Nor is it that recovery is securely under way in any case. China's import contraction deepened to minus 16.7 per cent in May. A full four months after the country suppressed the virus, a tenth of its migrant workers have yet to return from their villages and the economy has hit a plateau at around 90 per cent of pre-COVID output.
Nomura's weekly tracking index shows that shop visits are still down 20 per cent; passenger trips by road, rail and air are down 48 per cent; restaurant revenues (they are open but with social distancing) are down 38 per cent; the NO2 pollution index (an industrial proxy) is down 12.3 per cent; and home sales are down 8 per cent.
Even if [governments] try to tough it out in Trumpian fashion, large numbers of people will retreat into hibernation and the economic recovery will founder.
Some of these figures have weakened slightly since late May rather than strengthening. Beijing is rolling out fiscal stimulus and pushing the (augmented) budget deficit to 15 per cent of GDP but it is also having to grapple with a deflating credit bubble.
Patrick Perret-Green, from AdMacro, said China is hemorrhaging $US40 billion a month in capital outflows and is having to tighten liquidity to defend the currency.
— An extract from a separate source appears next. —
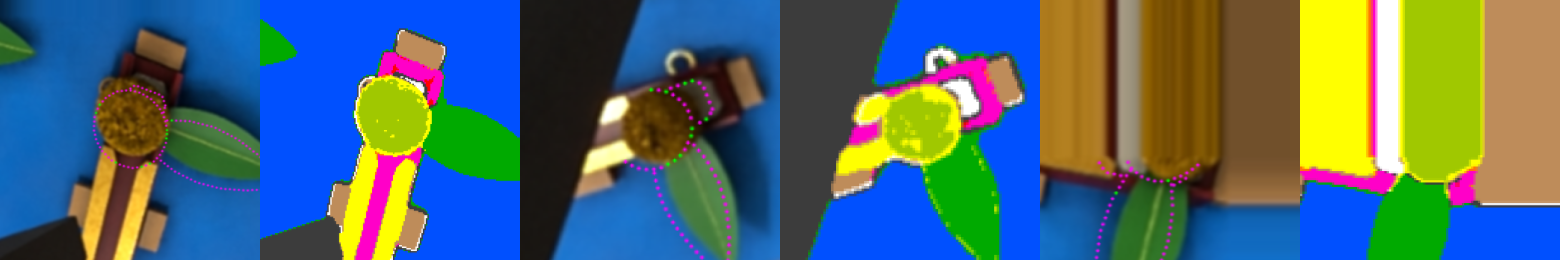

Hence the dramatic surge in Chinese short-term repo rates [rates at which the People's Bank of China lends money to the country's commercial banks]. Yields on three-year bonds have jumped by 100 basis points to 2.33 per cent over the last month. The rate spike is raising eyebrows in trading circles.
"We all know that China, with its mammoth debt level, cannot sustain higher rates," said Perret-Green. "It will have no choice but to ease significantly and move to some sort of QE."
That means letting the currency go and unleashing deflation on the world. Have your tin helmet to hand if that happens.

Massacre of small businesses

The outlook for Europe is getting worse. France has slashed its growth forecast from minus 8 per cent to minus 11 per cent this year. The Bundesbank has cut German growth to minus 7.1 per cent, pencilling in a rebound of just 3.2 per cent next year despite disaster relief measures amounting to 30 per cent of GDP. Even this assumes that a vaccine comes soon.
Once the economic fallout starts in earnest, we may have to brace for a "non-linear" rupture of the political status quo.
The EU's pandemic recovery fund is a distraction. It will not kick in until March 2021 at the earliest even if approved in its current form after the "frugals" - which now count Finland among their number - have had their say.
The €400 billion ($652 billion) of actual fiscal stimulus will be spread over four years and will amount to 0.6 per cent of GDP annually. It is not going to save Italy. The eurozone is looking at a protracted slump that will fester long enough to metastasise. This means a massacre of small businesses and a fresh round of labour hysteresis, stretching the social contract to the limit.
The gilets jaunes in France have not gone away. Nor have the Left-Right protest movements in Germany - remember the Thuringia elections - or Vox in Spain? Italy's Lega-Fratelli alliance remains the government in waiting.
Once the economic fallout starts in earnest, we may have to brace for a "non-linear" rupture of the political status quo.
Governing elites will try to fend off political revolt with Peronist spending, and business will be made to pay for a lot of it. The profit share of GDP will diminish. So will the rentier return to the holders of capital.
That is what the current sharemarket premium is missing.